On Wednesday, February 21st, my beautiful son Robert would have turned 22 years’ old. Each year I write him a letter. Writing is a tool that helps me to express my feelings and also helps me to heal. I have promised to be open, honest and vulnerable about my journey of losing a child. My hope is that it also helps others who are going through hard times. I want people to know that they can survive, that they can move forward and that they are never alone……….
Dear Robert,
This year you would have turned 22 years old. It is always so difficult to imagine that I have to spend another one of your birthdays without you. These are the times that bring your death more into focus and make it more of a reality that you are gone. I live most days keeping reality at a safe distance from myself.
This past year has brought many more changes into my life, and I am always amazed at the continual change. It seemed like my world was turning upside down once again. I was losing more people around me. What I didn’t realize at the time, was that these changes were necessary in order for me to continue to grow. I spend a lot of time reflecting on where I’ve been and where I am now; it helps me to see who and where I want to be in the future. What I thought was important to me and what I thought would help me to get through losing you, were really things and people that would be lessons to learn from, grow from and reflect on. The beautiful thing is that I learned what real friends are, and I learned what healthy relationships should look like. I thank you, Robert, for bringing so many wonderful people into my life. I also want to thank you for some of the people that came back into my life this past year. Relationships were repaired, and I am very thankful for those reconnections. I am also thankful for the relationships that have been in my life for a very long time; people who have been there for me since day one. I treasure those relationships and I don’t know where I would be without them. And…. as painful as it has been, I thank you for guiding me away from the people and situations that brought me hurt and were not good for me.
You continue to teach me so much through your death. You have taught me how to be a person that I can be proud of when I look in the mirror. For so long I wasn’t right with myself. I was angry at the world, and I was lost in hurt by what others had done to me. I couldn’t see clarity through all of my pain. With your guidance, I am able to see the world very differently now. I understand what is important, and I know the path that I need to stay on in order for me to continue to move forward in my life.
So Rob…
From day one, people were drawn to you. You had such a unique personality and you were loved by so many people. It is not a surprise to me, that in death, you are just as special. Countless lives have been touched, changed and saved because of you.

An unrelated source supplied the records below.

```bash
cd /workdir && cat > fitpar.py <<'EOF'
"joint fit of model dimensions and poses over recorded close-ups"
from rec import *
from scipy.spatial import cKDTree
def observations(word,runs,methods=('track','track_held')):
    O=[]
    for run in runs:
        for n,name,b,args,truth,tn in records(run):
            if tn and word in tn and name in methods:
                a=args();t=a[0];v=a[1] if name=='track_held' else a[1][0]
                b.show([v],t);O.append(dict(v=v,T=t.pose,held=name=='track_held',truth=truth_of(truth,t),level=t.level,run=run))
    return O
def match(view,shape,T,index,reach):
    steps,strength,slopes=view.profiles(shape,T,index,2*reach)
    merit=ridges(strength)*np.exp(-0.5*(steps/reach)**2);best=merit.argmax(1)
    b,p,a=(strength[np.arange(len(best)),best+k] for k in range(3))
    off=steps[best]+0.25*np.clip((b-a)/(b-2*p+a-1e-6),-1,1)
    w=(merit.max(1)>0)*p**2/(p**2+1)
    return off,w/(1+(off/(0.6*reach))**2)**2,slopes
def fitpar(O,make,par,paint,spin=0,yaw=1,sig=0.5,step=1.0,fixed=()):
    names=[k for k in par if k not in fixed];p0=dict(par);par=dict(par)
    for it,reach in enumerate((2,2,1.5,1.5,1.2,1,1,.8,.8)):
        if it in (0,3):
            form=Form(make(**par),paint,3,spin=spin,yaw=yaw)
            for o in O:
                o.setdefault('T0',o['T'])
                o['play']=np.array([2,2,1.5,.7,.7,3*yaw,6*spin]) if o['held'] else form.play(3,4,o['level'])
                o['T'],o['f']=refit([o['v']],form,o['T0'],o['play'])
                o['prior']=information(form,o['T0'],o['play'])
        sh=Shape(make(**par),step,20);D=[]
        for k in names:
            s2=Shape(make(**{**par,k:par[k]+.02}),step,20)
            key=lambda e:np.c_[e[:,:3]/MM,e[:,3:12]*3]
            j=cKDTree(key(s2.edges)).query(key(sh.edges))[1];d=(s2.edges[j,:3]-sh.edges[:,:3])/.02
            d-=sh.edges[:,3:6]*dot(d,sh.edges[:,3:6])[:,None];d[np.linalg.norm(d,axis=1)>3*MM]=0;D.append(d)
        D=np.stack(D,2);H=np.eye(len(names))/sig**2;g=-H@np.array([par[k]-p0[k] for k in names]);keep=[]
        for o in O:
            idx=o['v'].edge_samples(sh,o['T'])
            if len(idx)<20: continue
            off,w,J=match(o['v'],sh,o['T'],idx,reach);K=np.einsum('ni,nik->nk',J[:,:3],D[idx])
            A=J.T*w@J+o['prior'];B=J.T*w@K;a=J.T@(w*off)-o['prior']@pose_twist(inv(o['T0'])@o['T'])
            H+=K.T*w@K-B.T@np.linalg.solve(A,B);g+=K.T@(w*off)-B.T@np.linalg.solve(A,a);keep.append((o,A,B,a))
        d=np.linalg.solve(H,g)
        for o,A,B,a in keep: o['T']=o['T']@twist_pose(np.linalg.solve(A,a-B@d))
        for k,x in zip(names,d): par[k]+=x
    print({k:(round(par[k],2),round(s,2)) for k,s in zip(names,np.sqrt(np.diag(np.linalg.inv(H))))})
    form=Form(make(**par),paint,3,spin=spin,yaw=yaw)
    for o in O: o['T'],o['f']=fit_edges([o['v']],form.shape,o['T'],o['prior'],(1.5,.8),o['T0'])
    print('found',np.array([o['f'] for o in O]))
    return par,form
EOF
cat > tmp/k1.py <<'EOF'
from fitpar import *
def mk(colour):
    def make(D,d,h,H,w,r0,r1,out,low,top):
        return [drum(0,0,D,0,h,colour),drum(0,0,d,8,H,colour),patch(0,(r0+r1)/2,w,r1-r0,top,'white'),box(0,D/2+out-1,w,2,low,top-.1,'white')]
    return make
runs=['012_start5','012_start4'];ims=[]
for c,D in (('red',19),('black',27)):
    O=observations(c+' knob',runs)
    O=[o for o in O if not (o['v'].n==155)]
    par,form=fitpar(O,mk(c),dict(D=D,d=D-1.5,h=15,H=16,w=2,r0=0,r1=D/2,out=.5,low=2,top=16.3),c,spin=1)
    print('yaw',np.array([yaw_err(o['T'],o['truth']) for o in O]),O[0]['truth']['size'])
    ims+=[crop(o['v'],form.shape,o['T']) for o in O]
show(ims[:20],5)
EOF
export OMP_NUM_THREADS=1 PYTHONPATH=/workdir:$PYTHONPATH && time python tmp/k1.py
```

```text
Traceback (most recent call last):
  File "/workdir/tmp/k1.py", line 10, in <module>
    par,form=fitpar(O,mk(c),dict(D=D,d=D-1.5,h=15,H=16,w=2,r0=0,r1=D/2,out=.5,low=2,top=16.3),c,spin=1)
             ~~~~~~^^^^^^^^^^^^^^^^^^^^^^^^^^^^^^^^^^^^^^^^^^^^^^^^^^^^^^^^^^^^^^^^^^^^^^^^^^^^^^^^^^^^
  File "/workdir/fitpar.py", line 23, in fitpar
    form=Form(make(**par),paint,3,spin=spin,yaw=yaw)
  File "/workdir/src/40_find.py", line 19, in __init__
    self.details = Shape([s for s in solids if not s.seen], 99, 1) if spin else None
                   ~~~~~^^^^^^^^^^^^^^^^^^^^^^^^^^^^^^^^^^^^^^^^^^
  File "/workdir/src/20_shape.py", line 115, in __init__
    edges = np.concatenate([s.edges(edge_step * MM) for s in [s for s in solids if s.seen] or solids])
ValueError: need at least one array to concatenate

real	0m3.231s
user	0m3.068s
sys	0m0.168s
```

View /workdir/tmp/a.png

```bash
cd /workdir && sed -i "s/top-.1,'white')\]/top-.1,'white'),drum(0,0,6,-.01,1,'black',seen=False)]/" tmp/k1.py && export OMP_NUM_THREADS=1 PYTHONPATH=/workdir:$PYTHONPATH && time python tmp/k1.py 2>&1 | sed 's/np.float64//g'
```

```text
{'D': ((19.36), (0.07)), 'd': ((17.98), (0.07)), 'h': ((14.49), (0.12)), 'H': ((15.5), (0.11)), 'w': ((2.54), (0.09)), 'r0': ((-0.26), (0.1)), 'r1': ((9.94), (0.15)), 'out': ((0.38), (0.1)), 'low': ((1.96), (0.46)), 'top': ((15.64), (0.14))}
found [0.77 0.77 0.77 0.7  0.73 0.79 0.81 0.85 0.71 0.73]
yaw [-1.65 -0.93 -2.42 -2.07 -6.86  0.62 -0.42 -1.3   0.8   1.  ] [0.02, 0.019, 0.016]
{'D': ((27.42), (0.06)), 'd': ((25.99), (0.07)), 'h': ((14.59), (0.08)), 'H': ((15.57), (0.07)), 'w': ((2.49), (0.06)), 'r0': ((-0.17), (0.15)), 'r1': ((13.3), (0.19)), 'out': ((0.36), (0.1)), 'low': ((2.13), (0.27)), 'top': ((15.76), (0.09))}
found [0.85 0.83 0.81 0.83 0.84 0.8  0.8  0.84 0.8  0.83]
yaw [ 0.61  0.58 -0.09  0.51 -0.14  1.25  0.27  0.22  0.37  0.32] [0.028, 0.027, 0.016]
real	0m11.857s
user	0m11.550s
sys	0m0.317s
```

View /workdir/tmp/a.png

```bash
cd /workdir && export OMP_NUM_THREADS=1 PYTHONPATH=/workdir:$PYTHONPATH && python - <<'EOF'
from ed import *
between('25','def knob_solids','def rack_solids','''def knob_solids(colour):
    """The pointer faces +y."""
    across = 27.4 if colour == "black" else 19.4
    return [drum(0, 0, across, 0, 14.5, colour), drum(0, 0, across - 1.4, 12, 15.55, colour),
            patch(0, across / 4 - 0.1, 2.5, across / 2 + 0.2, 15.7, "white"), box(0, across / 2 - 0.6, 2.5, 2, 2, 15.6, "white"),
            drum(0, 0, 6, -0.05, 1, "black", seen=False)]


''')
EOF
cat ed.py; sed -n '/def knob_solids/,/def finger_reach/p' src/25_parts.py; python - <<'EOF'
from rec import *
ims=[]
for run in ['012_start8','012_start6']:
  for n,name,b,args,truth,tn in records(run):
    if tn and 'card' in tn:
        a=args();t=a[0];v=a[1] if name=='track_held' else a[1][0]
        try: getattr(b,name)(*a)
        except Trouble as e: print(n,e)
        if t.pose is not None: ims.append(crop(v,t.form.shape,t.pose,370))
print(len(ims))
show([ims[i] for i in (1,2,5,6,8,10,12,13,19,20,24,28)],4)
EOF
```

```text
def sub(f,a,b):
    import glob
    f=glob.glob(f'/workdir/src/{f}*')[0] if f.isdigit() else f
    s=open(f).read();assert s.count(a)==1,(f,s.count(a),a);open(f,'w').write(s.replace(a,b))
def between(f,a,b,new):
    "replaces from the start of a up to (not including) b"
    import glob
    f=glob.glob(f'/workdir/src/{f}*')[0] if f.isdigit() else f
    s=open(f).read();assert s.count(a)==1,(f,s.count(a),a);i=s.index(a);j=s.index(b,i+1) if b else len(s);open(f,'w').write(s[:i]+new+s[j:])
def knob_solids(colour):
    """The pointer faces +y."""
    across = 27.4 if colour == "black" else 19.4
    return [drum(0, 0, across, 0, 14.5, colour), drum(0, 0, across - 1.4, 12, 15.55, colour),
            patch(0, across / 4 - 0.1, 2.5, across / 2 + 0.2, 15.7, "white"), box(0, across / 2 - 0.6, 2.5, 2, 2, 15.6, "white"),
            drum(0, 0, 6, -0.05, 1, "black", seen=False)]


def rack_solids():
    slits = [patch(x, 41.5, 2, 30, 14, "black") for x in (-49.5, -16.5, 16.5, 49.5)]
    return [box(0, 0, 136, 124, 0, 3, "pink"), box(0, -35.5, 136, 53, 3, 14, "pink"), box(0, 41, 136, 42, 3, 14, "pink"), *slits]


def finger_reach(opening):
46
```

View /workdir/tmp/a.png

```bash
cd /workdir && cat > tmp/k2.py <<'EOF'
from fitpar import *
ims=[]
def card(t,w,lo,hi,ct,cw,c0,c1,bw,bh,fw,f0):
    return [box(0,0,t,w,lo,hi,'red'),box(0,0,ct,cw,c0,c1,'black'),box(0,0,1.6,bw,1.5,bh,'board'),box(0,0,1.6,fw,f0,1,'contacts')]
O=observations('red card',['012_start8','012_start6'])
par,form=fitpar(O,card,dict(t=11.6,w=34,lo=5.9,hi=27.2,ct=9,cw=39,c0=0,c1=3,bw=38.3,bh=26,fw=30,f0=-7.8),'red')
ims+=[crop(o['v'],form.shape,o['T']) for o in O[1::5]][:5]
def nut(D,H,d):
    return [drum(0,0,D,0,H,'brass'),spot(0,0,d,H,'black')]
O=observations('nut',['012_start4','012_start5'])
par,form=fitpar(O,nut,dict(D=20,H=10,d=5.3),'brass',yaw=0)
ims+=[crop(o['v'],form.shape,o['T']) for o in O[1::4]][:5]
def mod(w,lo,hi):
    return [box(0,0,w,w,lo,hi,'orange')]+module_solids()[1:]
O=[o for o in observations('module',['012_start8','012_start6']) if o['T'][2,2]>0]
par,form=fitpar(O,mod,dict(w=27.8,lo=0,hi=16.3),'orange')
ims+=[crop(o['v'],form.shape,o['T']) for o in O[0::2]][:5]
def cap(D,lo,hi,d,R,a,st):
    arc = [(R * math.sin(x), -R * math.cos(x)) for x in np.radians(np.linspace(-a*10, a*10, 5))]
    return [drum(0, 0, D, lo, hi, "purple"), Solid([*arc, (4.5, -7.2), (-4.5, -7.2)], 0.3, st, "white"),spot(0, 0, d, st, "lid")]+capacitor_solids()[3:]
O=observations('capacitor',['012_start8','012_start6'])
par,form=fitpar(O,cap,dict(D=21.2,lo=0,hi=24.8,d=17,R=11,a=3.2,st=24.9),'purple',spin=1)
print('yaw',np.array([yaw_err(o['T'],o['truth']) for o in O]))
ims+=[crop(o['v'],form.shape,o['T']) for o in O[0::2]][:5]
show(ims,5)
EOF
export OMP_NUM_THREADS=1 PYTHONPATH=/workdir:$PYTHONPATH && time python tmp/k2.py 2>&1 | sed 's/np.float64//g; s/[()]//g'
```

Most of the time we mark death as an ending. For you and me, it was a new and beautiful beginning that would turn out to be something more meaningful and spiritual than I could have ever imagined. I am so honored to be your mother, and I am incredibly privileged to steer the ship that you are guiding, that is helping so many people. Rising Above Addiction and Reclaiming My Life are for you, because of you and in memory of you. They have helped me to survive, helped me to heal, and have been the teacher in helping me to see what life is really about. You will live on forever through Rising Above Addiction and Reclaiming My Life. When I walk into the sober house, or go to an event, I am struck by overwhelming emotions that all of it is because of you. And… although this is excruciatingly painful, these things give me some sense of purpose and understanding to your death. I try to remind myself that this world had a different plan for you; a different plan for us.
Happy birthday Robert! You are with me every minute of every day and you will continue to be a present part of our family. We will keep you alive through our memories, through the funny stories and even through the chaos and pain that we all lived. All of these things made us who we are, and maybe without all of the chaos and turmoil, we wouldn’t be where we are today.
Nobody will ever forget the jokester who wore his sisters tight, skinny pink jeans to school to give everybody a laugh, or the guy who dressed up in a Santa costume the whole day at school and took pictures with everybody, or the son who set everything he could, including the temperature in the car and in the house to 69°, because you loved to shock your mother. And…… of course, no one will forget the young man who was always willing to help other people, who would give a homeless person a hug and money, who would always open the door for his mother, even when he was mad at her and who was the best big brother a girl could ever ask for.